Beth looked at him carefully. Each year she had come with her parents on
holiday and each year she had renewed her friendship with Jack. He had grown
taller, his voice deeper and his chest and shoulders had broadened, year by
year. He was more man now than boy. She tried to picture him at war but her
mind, or perhaps her heart, would not let her. She felt that was silly. It
wasn’t as if they were lovers. They were friends. She thought he probably
had a girlfriend from the town and felt a small pang of jealousy. She would
soon be sixteen and quite grown up. Sometimes she wished that Jack would
think of her like a girlfriend.
The boat was almost finished. The hull had been repaired and not one but
three of the oaken ribs had had to be replaced.
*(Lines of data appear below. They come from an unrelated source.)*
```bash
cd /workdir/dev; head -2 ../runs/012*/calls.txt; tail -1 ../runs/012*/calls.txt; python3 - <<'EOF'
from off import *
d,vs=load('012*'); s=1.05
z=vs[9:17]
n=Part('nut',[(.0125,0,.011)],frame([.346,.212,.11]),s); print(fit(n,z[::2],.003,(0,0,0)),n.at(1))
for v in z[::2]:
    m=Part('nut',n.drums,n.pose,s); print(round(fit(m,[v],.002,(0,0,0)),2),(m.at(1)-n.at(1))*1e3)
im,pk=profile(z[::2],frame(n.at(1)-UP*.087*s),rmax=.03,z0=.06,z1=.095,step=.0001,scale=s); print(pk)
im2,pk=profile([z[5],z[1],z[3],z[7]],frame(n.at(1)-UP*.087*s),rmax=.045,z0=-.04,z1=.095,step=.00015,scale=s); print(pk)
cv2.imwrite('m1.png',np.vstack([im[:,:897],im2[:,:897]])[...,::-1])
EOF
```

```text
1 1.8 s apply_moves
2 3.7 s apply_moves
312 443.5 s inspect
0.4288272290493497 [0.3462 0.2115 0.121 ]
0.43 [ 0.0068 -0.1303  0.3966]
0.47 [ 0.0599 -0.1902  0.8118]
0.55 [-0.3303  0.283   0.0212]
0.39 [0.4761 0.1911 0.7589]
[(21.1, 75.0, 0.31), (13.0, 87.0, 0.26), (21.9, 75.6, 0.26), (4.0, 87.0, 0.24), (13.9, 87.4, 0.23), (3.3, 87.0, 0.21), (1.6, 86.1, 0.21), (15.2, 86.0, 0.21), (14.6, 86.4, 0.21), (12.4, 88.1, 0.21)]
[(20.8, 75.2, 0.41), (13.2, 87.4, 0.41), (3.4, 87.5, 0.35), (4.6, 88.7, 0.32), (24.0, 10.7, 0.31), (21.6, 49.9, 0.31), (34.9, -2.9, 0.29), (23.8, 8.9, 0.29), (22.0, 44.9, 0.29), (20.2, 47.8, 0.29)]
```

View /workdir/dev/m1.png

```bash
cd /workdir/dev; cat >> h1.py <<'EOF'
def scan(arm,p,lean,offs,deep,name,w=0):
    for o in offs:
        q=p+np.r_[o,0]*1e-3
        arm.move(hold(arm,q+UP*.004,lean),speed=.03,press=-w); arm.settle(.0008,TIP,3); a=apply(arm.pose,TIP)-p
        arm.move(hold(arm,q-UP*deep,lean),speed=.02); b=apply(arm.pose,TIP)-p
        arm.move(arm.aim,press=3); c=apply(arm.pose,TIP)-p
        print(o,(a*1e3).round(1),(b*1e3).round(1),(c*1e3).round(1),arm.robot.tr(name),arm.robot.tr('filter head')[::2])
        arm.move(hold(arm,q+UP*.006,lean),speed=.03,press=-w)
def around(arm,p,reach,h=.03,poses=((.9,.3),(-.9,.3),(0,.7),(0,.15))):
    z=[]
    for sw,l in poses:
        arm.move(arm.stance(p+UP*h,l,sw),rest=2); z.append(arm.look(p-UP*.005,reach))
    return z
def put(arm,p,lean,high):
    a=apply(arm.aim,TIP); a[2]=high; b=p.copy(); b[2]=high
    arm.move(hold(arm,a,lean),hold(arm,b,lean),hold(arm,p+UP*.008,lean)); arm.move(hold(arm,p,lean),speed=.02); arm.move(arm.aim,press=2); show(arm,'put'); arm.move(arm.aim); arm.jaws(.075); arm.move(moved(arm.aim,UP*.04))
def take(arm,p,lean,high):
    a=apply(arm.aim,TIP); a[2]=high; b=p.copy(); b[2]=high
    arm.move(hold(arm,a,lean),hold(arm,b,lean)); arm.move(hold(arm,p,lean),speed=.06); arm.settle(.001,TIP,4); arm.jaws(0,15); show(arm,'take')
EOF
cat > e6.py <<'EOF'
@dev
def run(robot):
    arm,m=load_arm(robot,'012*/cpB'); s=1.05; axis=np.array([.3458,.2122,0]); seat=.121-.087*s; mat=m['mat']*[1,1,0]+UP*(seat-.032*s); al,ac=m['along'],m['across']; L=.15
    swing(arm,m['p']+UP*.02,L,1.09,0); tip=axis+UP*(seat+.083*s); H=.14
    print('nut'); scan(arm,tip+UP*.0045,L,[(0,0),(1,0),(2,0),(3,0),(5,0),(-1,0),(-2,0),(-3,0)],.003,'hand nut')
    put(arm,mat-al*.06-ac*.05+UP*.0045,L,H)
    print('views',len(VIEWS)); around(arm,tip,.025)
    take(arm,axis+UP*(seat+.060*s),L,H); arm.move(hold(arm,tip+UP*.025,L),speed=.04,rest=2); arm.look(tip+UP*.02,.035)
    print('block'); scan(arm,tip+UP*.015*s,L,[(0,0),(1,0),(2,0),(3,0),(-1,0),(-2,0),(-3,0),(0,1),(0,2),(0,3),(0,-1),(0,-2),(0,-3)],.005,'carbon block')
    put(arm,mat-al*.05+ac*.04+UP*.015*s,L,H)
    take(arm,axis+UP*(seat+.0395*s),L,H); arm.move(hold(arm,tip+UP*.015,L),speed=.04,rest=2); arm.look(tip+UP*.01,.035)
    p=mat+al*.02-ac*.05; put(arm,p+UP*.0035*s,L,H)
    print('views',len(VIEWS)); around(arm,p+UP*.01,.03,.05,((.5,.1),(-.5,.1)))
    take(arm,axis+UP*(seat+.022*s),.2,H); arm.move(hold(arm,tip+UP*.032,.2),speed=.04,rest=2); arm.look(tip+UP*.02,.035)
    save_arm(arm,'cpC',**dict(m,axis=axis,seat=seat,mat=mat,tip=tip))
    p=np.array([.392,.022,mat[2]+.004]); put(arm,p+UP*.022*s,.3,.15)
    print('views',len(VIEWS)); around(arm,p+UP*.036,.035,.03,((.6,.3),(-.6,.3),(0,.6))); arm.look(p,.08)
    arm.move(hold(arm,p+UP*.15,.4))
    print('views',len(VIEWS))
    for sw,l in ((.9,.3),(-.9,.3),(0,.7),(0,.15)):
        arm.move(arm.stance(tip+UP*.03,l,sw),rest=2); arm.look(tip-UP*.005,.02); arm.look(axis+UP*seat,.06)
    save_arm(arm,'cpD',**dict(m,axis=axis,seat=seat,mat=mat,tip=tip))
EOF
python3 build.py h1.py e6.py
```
They had built a new
interior from marine ply and fitted her out with new berth cushions and a
gimballed paraffin stove paid for from Jack’s earnings from the fishing.
Jack had cut and made a new mast and spars and, with the help of one of the
sail makers, had cut and sewn new sales and canvas dodgers bearing the name
‘Maid Elizabeth’. Beth hadn’t seen these yet; they were a surprise. Now his
mind was on the coming war. Everyone knew it was going to happen. That
Churchill had been warning the country for years; only now were people
taking notice.
Out in the bay these days were warships instead of pleasure craft and in the
last week he had seen two great Battlecruisers, ‘Repulse’ and ‘Renown’, he
thought, forging westwards towards Plymouth with attendant destroyers. If
war were coming he would be ready for it. He wouldn’t wait until he was
called up. As soon as he was old enough he would catch the train to Plymouth
and sign up at Devonport Navy Barracks. His Dad had fought in the last lot,
had been in ‘Warspite’ at Jutland, soon it would be his turn.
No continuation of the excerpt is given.